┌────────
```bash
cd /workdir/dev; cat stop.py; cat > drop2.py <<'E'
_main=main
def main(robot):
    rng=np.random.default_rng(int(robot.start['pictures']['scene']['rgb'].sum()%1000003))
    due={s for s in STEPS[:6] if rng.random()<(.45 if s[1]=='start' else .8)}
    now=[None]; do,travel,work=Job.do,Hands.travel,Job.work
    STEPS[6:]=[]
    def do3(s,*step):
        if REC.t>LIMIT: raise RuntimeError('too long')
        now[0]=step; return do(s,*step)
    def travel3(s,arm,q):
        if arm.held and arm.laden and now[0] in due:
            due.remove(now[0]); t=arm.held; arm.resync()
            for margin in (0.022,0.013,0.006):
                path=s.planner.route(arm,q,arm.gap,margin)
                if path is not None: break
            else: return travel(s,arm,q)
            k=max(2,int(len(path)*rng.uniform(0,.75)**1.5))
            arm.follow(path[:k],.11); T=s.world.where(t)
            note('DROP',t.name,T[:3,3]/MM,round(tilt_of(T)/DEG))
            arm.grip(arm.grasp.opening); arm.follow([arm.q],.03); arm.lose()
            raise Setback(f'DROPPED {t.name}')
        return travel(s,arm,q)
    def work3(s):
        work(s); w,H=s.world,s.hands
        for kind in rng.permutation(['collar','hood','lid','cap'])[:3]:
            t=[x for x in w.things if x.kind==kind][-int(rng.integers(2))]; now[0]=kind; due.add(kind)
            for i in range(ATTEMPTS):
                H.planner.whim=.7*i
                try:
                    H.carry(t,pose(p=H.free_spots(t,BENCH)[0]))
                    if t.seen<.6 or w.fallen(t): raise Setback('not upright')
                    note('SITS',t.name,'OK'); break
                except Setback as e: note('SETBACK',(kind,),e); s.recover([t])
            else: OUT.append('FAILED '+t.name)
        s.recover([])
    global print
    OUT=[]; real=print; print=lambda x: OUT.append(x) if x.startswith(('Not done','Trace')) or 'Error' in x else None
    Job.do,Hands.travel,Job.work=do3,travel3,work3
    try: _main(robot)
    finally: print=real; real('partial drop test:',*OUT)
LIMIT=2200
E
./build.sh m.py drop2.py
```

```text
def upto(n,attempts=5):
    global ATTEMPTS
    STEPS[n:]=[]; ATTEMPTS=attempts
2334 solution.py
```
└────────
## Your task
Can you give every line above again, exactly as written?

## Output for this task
```bash
cd /workdir/dev; cat stop.py; cat > drop2.py <<'E'
_main=main
def main(robot):
    rng=np.random.default_rng(int(robot.start['pictures']['scene']['rgb'].sum()%1000003))
    due={s for s in STEPS[:6] if rng.random()<(.45 if s[1]=='start' else .8)}
    now=[None]; do,travel,work=Job.do,Hands.travel,Job.work
    STEPS[6:]=[]
    def do3(s,*step):
        if REC.t>LIMIT: raise RuntimeError('too long')
        now[0]=step; return do(s,*step)
    def travel3(s,arm,q):
        if arm.held and arm.laden and now[0] in due:
            due.remove(now[0]); t=arm.held; arm.resync()
            for margin in (0.022,0.013,0.006):
                path=s.planner.route(arm,q,arm.gap,margin)
                if path is not None: break
            else: return travel(s,arm,q)
            k=max(2,int(len(path)*rng.uniform(0,.75)**1.5))
            arm.follow(path[:k],.11); T=s.world.where(t)
            note('DROP',t.name,T[:3,3]/MM,round(tilt_of(T)/DEG))
            arm.grip(arm.grasp.opening); arm.follow([arm.q],.03); arm.lose()
            raise Setback(f'DROPPED {t.name}')
        return travel(s,arm,q)
    def work3(s):
        work(s); w,H=s.world,s.hands
        for kind in rng.permutation(['collar','hood','lid','cap'])[:3]:
            t=[x for x in w.things if x.kind==kind][-int(rng.integers(2))]; now[0]=kind; due.add(kind)
            for i in range(ATTEMPTS):
                H.planner.whim=.7*i
                try:
                    H.carry(t,pose(p=H.free_spots(t,BENCH)[0]))
                    if t.seen<.6 or w.fallen(t): raise Setback('not upright')
                    note('SITS',t.name,'OK'); break
                except Setback as e: note('SETBACK',(kind,),e); s.recover([t])
            else: OUT.append('FAILED '+t.name)
        s.recover([])
    global print
    OUT=[]; real=print; print=lambda x: OUT.append(x) if x.startswith(('Not done','Trace')) or 'Error' in x else None
    Job.do,Hands.travel,Job.work=do3,travel3,work3
    try: _main(robot)
    finally: print=real; real('partial drop test:',*OUT)
LIMIT=2200
E
./build.sh m.py drop2.py
```

```text
def upto(n,attempts=5):
    global ATTEMPTS
    STEPS[n:]=[]; ATTEMPTS=attempts
2334 solution.py
```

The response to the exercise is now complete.